Sometime during the past few years, Batumi - a beautiful coastal town in Georgia, where the beaches are lined with pebbles and the air is filled with the salty scent of the Black Sea - has transformed from a less-well known alternative to the country's capital, Tblisi (at least in my circles) into an award-winning, bustling tourist location and one of Europe's leading holiday resorts. When I visited years before, it was already a coveted holiday spot for locals and visitors from neighbouring countries.
In 2022, Batumi (which is the capital of Ajara, also spelled as Adjara) - the autonomous republic in the southwestern corner of the country of Georgia - was investing heavily in its tourism efforts, with it also being a prime business location. A photographer friend of mine visited that year through a sponsored trip for content creators, where she wasn't in charge of the itinerary. It was around five or six years after I'd gone there, and when she came back, she said, "I loved Tblisi and the incredible nature in other parts of Georgia. But Batumi? I didn't see the amazing nature and art I'd been hoping for - it was all casinos and splashy resort stuff for me, ugh."
Indeed, there has been quite a lot of investment that supports her comment: in addition to those casinos, luxury hotels and curated beaches have been springing up, and investments were made in a spangly new stadium, artificial peninsulas and islands, ultra-modern resorts, and recreational destinations, along with a decent amount of wellness and adventure tourism options. Yet much like the way people can come to Dubai and write it off as place that's all flash and luxury, without ever scratching past the surface to discover the actually wonderful cultural heart of the city, I wonder it my friend's experience might have been a bit of the same issue. I wouldn't be opposed to another trip to find out.

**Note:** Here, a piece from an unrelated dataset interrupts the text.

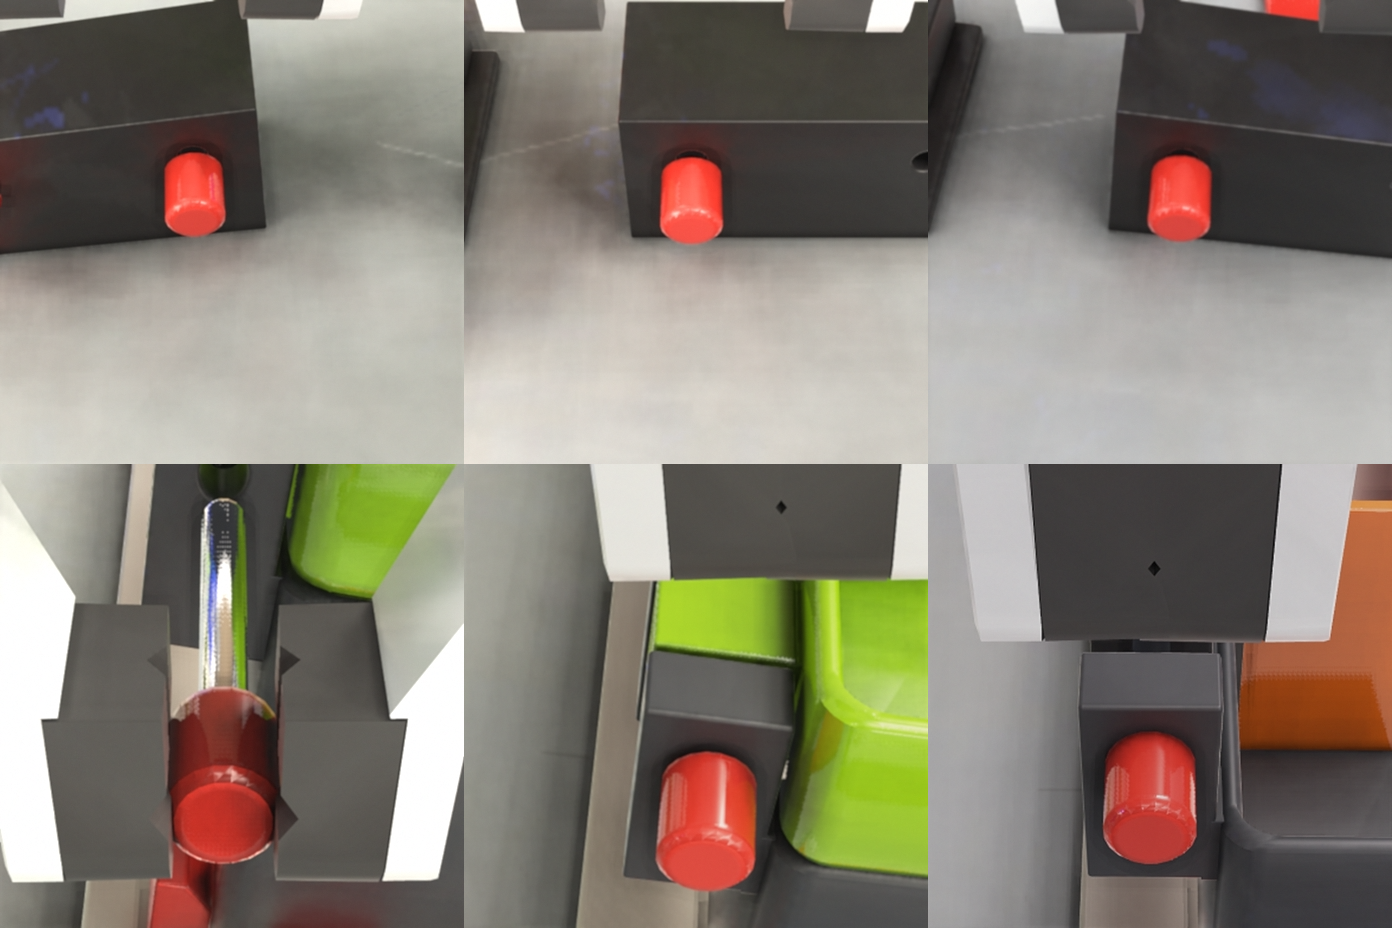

But my experience there, before this boom started taking hold, was quite different - my memories of that trip are of a place filled with nature, art, and a delightful chance for introspection while I took a breath from the fast pace of modern life. And that feeling was something I took away with me, through reminders that I could continue applying in the years to come. Here are three things I learned from Georgian people and culture during my trip to Batumi back in 2016 to 2017 - a time that saw the country's tourism grow by 27.9%, counting it among the top 10 fastest-growing tourist destinations in the world at the time.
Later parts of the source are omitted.